Objective: 2-Deoxy-2-[18F]fluoro-D-glucose ([18F]FDG) positron emission tomography (PET) has been extensively used in clinical tumor imaging. However, the high uptake of [18F]FDG in brain, heart and inflammatory lesions may result in false-positive findings. Other than the increased demand of glycolysis, amino acid transport as well as protein metabolism are more active in tumor cells, while the uptake of amino acids in normal tissues is usually lower. This study compared the pharmacokinetics of O-2-[18F]fluoroethyl-L-tyrosine (L-[18F]FET) to that of [18F]FDG in an animal brain tumor model.

Methods: N-BOC-(O-(2-tosyloxyethyl))-L-tyr-OBzl was used to produce no-carrier-added L-[18F]FET. The cellular uptake, biodistribution, autoradiography and microPET imaging of L-[18F]FET and [18F]FDG were performed with F98 glioma cell culture and F98 glioma-bearing Fischer344 rats.
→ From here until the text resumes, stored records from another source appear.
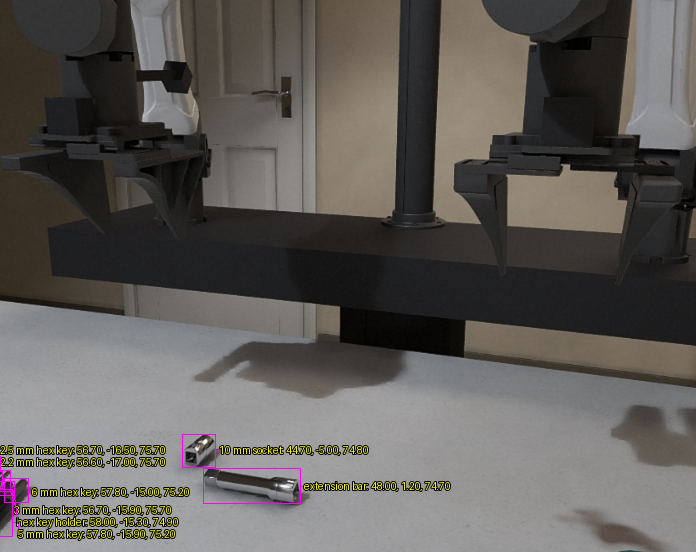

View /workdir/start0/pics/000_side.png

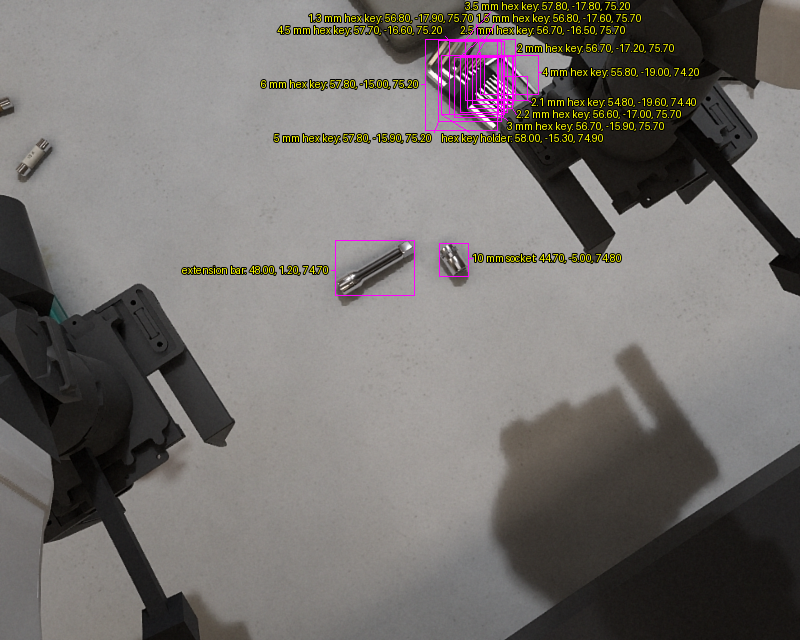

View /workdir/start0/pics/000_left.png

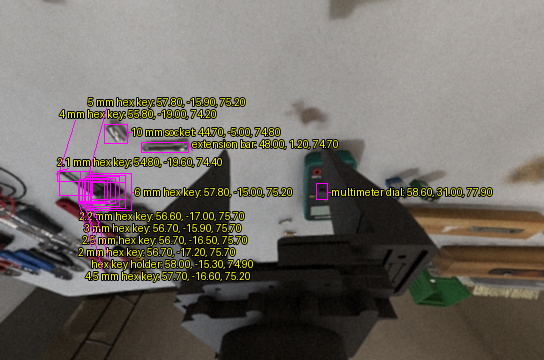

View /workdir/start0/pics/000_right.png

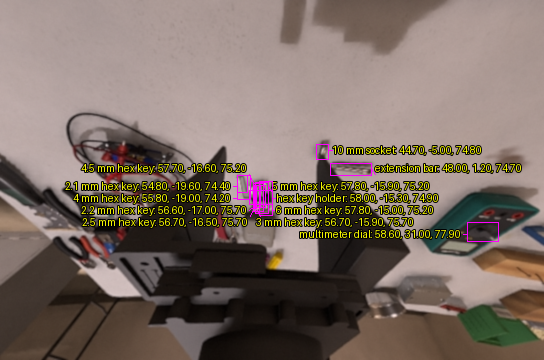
Results: The uptake of L-[18F]FET in the F98 glioma cells increased rapidly for the first 5 min and reached a steady-state level after 10 min of incubation, whereas the cellular uptake of [18F]FDG kept increasing during the study period. The biodistribution of L-[18F]FET and [18F]FDG in the brain tumors was 1.21 ± 0.25 and 2.68 ± 0.41 %ID/g at 60 min post injection, respectively, while the tumor-to-normal brain uptake ratios of L-[18F]FET (3.23) were higher than that of [18F]FDG (1.38). MicroPET images of L-[18F]FET exhibited remarkable uptake with high contrast in the brain tumor, whereas [18F]FDG showed high uptake in the normal brain and gave blurred brain tumor images.

Conclusion: L-[18F]FET PET has higher tumor-to-normal brain uptake ratios than F-18 FDG PET and is suitable for the brain tumor imaging as shown in this study.